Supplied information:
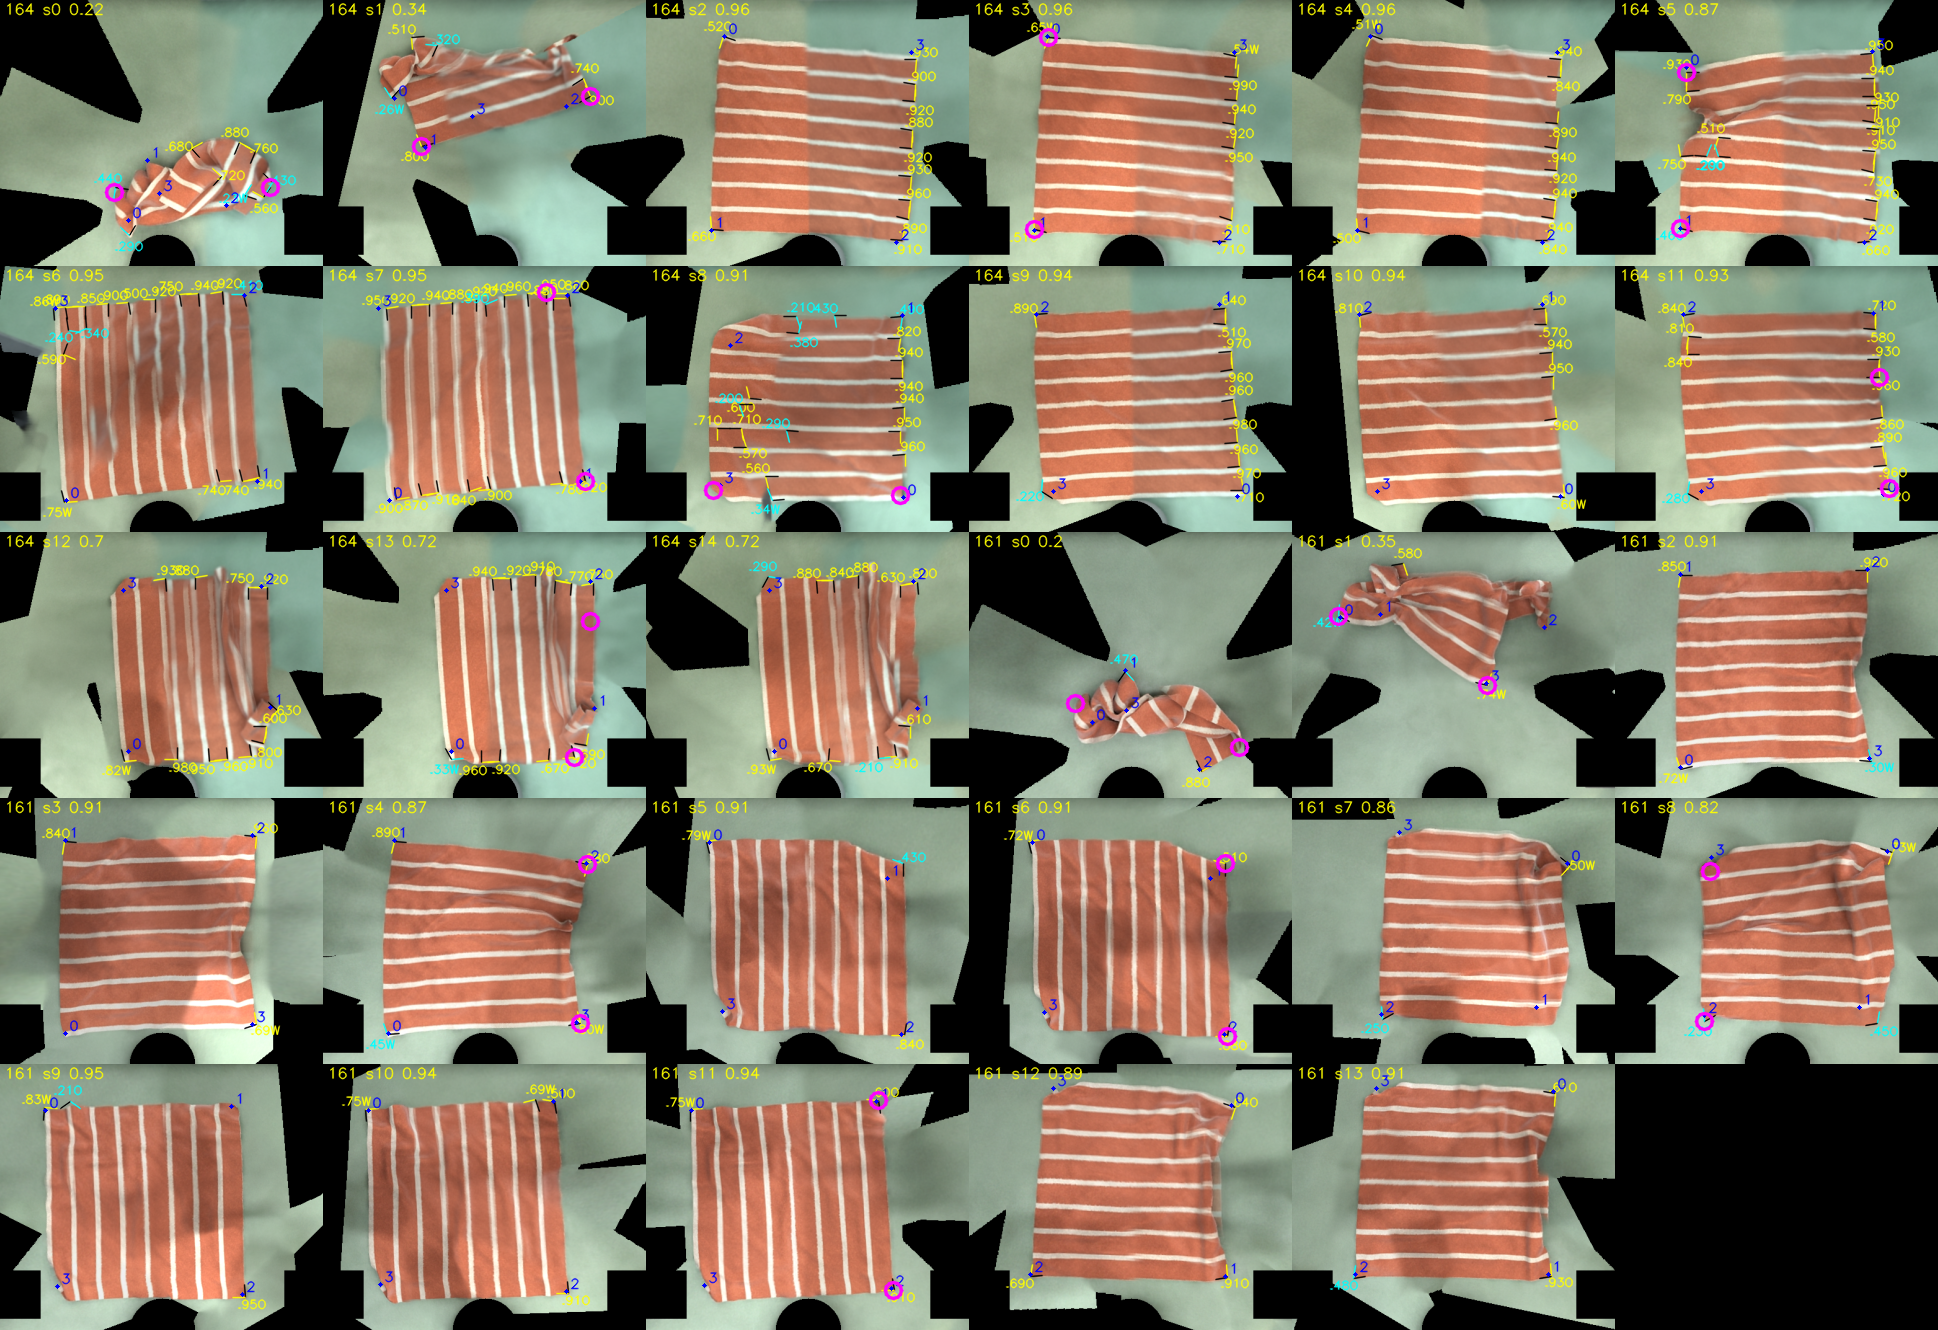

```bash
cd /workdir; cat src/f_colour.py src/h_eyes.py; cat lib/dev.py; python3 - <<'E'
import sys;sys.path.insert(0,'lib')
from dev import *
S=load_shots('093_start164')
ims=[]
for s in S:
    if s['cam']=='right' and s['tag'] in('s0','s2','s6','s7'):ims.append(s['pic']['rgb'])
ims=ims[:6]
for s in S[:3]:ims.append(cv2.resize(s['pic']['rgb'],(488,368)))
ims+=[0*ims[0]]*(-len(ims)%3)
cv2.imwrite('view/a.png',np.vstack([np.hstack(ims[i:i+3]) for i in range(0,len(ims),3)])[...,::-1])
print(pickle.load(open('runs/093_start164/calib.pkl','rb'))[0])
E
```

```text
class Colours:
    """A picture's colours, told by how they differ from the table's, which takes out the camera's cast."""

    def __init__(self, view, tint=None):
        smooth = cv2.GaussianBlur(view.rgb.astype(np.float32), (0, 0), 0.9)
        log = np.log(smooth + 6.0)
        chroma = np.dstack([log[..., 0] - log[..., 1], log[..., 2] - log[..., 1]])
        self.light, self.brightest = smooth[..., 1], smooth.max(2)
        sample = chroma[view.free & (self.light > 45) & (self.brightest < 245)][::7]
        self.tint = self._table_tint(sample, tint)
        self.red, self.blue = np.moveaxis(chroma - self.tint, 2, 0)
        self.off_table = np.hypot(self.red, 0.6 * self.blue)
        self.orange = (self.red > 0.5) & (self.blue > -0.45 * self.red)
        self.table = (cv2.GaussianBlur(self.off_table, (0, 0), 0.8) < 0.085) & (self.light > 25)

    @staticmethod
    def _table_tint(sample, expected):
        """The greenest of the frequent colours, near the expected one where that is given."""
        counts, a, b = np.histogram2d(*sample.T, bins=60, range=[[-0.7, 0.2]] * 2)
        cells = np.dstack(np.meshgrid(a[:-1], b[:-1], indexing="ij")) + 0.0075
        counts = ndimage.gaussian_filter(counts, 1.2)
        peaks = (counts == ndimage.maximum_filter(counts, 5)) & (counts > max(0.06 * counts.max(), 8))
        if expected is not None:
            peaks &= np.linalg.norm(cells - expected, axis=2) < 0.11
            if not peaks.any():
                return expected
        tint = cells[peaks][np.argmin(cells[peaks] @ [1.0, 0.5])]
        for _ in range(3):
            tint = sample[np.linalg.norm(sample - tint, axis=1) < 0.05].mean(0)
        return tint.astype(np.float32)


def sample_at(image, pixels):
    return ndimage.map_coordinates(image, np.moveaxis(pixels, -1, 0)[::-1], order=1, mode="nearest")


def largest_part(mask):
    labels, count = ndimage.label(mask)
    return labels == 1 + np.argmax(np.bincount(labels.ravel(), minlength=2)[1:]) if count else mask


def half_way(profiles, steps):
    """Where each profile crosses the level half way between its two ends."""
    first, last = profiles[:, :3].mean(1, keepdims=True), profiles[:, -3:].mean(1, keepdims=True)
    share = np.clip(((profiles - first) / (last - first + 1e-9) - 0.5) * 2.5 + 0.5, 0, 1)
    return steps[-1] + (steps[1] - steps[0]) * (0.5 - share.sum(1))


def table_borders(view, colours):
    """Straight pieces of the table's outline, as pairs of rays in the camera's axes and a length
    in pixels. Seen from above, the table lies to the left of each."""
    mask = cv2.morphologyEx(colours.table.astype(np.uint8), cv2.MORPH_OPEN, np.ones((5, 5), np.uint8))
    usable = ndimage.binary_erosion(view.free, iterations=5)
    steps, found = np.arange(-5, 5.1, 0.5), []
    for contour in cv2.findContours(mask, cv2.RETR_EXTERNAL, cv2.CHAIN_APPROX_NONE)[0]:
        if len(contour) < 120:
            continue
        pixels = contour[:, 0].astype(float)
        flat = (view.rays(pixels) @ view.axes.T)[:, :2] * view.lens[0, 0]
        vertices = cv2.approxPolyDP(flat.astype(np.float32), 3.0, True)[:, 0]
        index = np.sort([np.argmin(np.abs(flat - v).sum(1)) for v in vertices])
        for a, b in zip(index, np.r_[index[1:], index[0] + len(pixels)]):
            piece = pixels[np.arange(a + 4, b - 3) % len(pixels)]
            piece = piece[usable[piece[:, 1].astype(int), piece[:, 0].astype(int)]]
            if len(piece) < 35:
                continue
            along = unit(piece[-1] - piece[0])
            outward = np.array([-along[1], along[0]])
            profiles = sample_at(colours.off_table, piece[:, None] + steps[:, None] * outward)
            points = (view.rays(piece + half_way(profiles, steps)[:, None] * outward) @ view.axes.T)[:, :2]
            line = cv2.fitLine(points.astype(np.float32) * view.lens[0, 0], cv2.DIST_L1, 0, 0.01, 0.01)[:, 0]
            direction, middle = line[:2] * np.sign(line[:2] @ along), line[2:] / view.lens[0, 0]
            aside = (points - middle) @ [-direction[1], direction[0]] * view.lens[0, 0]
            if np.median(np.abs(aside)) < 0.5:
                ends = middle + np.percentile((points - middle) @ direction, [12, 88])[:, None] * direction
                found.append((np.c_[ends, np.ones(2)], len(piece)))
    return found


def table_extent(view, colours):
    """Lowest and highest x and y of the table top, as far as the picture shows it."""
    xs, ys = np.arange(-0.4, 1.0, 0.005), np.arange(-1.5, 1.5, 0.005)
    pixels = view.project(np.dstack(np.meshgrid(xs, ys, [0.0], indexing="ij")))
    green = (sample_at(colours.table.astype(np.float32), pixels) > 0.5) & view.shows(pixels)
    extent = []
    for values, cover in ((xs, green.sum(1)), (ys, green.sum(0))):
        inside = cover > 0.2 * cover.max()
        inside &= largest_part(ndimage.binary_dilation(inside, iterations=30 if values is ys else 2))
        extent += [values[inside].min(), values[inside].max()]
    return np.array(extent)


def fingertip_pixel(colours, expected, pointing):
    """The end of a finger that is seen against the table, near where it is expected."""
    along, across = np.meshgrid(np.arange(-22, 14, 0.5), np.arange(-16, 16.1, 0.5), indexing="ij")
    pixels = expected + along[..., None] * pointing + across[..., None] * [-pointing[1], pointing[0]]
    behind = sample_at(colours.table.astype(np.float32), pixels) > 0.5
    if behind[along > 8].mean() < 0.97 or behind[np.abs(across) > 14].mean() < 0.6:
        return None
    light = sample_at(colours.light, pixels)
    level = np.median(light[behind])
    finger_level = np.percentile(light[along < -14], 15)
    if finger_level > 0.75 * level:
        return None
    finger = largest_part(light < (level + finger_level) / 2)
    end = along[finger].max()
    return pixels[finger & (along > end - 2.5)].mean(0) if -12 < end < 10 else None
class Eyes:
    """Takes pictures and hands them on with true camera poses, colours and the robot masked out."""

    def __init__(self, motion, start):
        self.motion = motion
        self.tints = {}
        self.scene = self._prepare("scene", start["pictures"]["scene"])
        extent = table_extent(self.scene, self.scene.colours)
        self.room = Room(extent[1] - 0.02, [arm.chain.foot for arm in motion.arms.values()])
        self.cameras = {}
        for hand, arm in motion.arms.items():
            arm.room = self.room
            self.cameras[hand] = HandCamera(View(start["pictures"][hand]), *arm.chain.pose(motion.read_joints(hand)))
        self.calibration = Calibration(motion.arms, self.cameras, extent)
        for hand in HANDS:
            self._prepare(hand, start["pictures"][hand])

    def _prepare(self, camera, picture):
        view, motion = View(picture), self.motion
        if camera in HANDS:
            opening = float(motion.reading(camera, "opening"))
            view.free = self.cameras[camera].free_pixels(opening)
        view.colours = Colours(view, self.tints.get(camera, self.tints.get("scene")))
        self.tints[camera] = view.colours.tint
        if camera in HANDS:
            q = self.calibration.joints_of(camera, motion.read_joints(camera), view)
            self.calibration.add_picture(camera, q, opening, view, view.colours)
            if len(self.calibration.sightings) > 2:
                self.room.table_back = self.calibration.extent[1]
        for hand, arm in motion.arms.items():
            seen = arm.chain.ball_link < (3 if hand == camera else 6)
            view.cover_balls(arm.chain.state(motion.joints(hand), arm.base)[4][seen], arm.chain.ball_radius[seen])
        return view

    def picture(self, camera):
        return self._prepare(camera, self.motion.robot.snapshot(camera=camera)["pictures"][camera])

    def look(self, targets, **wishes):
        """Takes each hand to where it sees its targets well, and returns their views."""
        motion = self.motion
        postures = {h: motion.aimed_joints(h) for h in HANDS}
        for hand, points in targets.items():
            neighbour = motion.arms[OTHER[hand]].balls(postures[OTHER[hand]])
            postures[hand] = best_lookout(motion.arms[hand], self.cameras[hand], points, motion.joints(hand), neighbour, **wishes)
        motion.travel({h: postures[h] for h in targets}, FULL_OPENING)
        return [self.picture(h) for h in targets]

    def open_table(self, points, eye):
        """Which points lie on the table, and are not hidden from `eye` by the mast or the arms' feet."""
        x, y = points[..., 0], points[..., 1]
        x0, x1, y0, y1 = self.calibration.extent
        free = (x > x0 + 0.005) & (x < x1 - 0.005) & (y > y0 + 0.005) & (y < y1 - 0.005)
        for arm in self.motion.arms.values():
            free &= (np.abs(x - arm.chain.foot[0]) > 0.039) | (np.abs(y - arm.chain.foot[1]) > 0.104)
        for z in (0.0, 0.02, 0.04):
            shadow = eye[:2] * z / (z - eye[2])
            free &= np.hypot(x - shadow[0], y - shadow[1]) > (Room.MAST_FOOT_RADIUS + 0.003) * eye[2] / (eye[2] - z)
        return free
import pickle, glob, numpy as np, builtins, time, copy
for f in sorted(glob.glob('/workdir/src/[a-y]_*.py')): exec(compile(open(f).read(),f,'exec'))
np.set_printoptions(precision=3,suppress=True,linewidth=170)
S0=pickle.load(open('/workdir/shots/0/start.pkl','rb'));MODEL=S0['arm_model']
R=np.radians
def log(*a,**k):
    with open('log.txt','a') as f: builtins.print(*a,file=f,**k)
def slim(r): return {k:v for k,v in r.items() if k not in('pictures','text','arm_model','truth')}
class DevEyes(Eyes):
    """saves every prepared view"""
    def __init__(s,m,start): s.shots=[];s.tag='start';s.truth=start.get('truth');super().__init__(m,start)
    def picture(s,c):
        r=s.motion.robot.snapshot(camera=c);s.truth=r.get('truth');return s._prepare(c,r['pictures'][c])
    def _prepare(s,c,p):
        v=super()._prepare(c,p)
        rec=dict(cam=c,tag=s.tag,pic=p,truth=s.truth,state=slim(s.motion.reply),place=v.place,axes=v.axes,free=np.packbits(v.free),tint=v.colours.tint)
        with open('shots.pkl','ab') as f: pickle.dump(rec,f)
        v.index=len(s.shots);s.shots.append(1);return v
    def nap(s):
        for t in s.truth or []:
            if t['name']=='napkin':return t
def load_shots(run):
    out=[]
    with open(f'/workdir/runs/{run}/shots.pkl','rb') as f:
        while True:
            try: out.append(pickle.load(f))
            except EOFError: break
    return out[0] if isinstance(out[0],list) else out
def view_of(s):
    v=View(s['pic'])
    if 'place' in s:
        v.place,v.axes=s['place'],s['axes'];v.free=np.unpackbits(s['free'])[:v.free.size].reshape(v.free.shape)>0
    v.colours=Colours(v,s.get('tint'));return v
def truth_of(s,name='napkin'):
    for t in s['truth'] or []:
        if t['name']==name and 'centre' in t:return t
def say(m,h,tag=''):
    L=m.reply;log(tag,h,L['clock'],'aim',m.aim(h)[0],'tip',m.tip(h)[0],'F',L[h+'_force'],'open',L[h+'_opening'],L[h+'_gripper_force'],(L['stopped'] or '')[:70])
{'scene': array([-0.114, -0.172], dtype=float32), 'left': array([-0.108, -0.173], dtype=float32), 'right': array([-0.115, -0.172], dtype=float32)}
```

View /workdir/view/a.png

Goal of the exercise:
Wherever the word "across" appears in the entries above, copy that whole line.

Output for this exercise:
    along, across = np.meshgrid(np.arange(-22, 14, 0.5), np.arange(-16, 16.1, 0.5), indexing="ij")
    pixels = expected + along[..., None] * pointing + across[..., None] * [-pointing[1], pointing[0]]
    if behind[along > 8].mean() < 0.97 or behind[np.abs(across) > 14].mean() < 0.6:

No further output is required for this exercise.